Este Cravo é um país escrito, livro-país ávido de liberdade e de salvação como todos nós agora.
A poesia, o teatro, a pintura, o cinema são antídotos milagrosos para o desespero, para a salvação da nossa cidadania.
Voo de amiga pelos maiores céus, Incitação lírica ao crime longínquo ou Uma carta de amor insuportável e Cantigas de amigos amados são textos de uma sensibilidade galopante, confessional, despida de artifício.
Nas cantigas de amigos amados lemos declarações de amizade tão genuínas dedicadas a amigos que nós leitores desconhecemos (talvez com a exceção de Sophia), mas que os fazemos nossos à luz da sua ternura.

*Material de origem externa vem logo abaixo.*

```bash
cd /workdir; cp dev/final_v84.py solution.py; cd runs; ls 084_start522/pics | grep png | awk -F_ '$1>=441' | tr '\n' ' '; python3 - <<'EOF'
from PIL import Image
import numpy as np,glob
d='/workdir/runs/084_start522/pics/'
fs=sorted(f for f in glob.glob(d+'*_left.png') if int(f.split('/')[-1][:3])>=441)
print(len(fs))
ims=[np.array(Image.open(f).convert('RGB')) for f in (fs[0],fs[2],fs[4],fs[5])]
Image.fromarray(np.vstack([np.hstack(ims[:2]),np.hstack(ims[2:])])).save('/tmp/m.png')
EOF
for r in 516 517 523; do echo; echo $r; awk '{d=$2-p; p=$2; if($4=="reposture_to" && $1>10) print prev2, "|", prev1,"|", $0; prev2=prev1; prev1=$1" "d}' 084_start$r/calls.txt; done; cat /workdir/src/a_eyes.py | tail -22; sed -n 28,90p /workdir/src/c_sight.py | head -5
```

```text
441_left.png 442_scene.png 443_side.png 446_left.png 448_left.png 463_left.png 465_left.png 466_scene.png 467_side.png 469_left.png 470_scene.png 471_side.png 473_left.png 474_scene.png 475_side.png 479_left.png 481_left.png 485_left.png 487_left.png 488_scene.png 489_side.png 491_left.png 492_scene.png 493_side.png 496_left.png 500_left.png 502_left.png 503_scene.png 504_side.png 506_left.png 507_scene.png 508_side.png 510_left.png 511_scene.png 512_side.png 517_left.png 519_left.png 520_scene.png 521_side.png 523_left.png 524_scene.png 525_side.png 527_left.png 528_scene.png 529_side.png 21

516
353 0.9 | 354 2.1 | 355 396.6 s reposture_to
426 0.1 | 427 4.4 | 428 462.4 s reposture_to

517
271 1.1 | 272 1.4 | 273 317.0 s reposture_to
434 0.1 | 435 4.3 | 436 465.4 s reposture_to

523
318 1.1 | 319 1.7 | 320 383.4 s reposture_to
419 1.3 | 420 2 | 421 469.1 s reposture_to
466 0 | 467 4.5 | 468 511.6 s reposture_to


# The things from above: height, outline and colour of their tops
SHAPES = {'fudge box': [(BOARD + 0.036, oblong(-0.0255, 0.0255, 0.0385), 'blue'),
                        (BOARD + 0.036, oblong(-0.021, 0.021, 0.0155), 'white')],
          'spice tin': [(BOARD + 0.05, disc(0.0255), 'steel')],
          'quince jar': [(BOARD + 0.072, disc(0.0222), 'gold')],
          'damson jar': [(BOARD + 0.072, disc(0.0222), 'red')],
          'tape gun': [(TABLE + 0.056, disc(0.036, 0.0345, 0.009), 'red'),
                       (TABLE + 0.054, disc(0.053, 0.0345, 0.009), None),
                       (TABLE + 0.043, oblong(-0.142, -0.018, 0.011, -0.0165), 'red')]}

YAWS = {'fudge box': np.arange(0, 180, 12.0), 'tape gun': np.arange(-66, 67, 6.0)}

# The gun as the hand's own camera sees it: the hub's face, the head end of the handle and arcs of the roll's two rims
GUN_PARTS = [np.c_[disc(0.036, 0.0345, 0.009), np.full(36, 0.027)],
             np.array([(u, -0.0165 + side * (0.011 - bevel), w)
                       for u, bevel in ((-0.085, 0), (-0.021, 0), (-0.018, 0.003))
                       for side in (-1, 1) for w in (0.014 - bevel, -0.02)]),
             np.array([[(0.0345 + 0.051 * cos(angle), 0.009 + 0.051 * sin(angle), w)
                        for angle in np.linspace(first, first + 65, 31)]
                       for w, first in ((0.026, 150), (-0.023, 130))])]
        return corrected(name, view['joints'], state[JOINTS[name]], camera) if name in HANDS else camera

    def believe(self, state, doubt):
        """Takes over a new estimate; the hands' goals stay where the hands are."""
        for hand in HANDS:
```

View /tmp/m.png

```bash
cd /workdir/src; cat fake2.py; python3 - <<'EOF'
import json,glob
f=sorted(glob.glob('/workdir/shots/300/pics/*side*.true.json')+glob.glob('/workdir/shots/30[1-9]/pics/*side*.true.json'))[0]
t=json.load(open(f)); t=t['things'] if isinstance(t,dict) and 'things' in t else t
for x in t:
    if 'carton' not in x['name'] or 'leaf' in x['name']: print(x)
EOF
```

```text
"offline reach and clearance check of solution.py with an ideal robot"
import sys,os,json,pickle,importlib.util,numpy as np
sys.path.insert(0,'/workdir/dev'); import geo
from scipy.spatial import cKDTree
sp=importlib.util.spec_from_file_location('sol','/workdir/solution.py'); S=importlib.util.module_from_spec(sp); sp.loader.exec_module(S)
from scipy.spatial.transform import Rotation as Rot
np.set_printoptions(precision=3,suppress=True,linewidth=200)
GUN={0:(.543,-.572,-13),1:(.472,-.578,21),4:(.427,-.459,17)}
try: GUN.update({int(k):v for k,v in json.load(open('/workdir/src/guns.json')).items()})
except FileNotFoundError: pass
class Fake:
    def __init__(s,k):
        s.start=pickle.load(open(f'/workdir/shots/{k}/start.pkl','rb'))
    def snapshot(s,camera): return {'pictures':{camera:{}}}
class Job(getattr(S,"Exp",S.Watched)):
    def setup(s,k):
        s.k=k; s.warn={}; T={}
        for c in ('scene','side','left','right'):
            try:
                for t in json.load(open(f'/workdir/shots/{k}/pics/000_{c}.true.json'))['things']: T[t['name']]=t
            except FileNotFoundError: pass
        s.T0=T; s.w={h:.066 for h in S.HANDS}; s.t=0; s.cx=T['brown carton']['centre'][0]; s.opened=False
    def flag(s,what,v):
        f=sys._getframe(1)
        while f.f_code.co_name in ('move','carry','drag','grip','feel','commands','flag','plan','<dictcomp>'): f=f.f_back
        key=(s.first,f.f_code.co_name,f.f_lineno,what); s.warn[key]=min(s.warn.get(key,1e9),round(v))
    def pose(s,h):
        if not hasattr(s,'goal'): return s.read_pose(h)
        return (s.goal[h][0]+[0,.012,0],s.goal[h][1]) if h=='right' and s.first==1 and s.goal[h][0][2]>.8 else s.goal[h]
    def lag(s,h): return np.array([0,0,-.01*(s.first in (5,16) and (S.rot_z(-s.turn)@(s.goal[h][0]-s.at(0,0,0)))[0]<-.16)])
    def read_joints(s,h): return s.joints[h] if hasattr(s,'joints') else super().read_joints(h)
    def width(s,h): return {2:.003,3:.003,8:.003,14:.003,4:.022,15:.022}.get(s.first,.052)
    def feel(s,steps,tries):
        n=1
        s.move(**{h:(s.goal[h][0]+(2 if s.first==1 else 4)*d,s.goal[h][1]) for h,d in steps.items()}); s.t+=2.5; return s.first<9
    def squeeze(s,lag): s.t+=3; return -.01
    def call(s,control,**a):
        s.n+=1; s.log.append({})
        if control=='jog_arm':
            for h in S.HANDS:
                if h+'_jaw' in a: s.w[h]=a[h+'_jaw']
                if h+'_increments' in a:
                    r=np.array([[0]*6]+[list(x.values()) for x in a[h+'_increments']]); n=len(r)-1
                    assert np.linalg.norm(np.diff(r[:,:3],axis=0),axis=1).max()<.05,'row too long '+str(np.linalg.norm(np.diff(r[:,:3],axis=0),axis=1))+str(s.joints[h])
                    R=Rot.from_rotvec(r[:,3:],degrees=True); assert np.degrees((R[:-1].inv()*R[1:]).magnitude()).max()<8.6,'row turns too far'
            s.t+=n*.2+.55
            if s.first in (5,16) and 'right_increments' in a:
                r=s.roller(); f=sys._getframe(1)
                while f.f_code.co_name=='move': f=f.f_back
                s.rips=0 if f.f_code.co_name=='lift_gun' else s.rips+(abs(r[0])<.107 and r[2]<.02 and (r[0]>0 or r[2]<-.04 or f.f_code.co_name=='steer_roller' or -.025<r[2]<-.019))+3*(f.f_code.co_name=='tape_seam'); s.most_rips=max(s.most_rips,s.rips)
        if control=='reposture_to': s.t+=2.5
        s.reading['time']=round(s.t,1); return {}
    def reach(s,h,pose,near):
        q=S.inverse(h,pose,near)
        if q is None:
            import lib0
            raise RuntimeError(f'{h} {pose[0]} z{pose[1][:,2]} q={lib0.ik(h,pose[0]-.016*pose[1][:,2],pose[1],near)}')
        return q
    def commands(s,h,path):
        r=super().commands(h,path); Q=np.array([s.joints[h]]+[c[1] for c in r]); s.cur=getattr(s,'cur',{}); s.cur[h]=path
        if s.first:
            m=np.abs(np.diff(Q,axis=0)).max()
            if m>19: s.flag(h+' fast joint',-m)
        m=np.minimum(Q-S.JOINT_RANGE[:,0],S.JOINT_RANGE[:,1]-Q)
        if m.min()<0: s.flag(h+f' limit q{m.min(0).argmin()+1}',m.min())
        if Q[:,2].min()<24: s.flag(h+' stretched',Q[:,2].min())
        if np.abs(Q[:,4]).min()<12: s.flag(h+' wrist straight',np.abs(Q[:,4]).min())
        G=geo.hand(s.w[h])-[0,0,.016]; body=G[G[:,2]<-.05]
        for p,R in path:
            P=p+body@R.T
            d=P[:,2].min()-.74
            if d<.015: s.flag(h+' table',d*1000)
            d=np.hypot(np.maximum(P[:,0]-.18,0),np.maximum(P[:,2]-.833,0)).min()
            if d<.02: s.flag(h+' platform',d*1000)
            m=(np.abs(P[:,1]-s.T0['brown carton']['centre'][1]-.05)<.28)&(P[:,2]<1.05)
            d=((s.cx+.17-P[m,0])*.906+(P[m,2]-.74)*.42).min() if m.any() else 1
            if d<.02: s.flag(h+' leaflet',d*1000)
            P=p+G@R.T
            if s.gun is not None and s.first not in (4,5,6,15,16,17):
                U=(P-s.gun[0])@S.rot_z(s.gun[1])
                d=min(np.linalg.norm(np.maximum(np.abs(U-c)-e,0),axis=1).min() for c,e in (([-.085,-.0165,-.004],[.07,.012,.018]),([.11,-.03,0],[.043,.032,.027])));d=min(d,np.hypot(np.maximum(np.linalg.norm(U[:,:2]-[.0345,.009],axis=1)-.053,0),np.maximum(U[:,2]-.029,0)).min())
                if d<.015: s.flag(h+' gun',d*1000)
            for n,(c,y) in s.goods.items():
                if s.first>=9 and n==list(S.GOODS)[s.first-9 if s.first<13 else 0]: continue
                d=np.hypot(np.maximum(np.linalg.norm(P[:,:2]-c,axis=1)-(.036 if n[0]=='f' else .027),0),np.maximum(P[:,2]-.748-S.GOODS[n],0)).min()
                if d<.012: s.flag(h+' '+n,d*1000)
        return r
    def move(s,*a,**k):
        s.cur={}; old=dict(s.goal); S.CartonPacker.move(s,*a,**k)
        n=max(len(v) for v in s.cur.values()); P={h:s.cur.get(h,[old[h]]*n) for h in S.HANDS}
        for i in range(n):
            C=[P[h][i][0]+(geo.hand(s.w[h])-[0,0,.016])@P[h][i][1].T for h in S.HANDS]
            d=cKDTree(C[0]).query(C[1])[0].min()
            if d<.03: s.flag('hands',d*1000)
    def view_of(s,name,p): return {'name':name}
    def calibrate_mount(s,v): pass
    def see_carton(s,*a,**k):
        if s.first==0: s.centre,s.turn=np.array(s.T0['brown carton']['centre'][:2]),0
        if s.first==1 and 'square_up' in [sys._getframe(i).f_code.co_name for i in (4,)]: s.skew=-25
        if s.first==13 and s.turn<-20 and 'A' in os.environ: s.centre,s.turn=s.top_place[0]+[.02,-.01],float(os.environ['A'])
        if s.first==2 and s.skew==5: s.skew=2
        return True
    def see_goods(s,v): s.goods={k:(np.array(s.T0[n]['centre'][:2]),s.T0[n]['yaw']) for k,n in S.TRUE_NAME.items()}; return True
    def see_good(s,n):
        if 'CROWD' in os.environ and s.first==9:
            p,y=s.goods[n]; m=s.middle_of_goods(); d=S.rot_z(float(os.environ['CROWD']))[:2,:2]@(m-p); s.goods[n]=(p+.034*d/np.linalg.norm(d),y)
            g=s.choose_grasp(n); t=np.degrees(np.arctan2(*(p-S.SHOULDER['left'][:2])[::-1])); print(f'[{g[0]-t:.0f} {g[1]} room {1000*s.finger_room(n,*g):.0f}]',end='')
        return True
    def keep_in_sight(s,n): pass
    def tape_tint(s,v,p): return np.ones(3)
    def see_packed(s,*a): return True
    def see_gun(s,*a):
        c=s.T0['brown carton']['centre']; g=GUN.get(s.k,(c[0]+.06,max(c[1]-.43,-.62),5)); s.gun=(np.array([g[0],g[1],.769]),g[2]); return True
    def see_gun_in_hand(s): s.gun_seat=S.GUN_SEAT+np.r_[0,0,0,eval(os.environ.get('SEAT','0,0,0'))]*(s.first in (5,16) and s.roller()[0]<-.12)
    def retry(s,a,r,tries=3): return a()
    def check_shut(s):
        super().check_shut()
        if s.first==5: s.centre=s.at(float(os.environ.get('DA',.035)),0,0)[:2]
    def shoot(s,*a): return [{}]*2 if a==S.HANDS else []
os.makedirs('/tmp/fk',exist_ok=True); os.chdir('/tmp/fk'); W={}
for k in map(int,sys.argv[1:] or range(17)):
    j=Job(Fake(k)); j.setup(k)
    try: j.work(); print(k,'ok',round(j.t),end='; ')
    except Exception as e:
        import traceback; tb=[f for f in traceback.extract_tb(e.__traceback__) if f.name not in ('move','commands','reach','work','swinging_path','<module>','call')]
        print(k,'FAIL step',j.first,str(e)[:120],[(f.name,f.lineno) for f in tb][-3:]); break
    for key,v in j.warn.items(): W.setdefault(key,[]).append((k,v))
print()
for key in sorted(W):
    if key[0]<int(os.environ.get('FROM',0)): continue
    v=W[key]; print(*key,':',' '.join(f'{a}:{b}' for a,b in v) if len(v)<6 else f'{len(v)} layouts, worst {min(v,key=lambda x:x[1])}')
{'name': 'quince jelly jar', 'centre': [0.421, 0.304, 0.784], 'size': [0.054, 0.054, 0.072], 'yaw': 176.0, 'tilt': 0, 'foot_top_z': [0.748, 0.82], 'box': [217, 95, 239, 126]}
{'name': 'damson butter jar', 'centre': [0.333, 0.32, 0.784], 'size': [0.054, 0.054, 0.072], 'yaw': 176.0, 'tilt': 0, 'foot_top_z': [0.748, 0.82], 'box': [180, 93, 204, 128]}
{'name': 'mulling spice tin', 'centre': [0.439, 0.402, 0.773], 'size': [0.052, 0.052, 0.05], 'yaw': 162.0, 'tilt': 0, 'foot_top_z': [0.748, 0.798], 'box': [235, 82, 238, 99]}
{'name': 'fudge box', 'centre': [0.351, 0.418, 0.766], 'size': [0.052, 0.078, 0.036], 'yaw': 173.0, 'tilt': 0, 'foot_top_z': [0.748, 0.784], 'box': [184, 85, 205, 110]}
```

A João escreve «Meu chapéu, corredor. Não é que tenhamos conversado muito, são só vinte anos quase.» (p.150) Ou a Isabel «Menina flores, que fez da sua casinha de cristal deitada nos estames de uma violeta? Pensaria acaso que outra cintura viria ondular sobre o tripé e vir falar em nome de seu agudo nome.» (p.149) Ou a Graça «Amiga, afastas-te para o grande país dos calados, ou afias a voz e antenas nessa opacidade, para que alguma coisa morra que não tu?» (p.148)
Neste tempo cinzento os dias poderão parecer todos iguais, mas os amigos são todos diferentes. Escrever a um amigo é desenhar a amizade, cravá-la, bruni-la.
Em vez de acumularmos ansiedades, noites sem dormir, mil agonias, tentemos somar poemas, fábulas, histórias, cravos de todas as cores como este, capazes de nos erguer do escuro.
Não é só o grito, a revolução, a força, a luta que se impõe neste livro, mas sim a liberdade. A liberdade é o desejo maior de qualquer leitor, esse soldado invisível da paz sedento de futuro em tempos de guerra.
O corona não sabe mesmo no que se mete quando brinca com as palavras ardorosamente.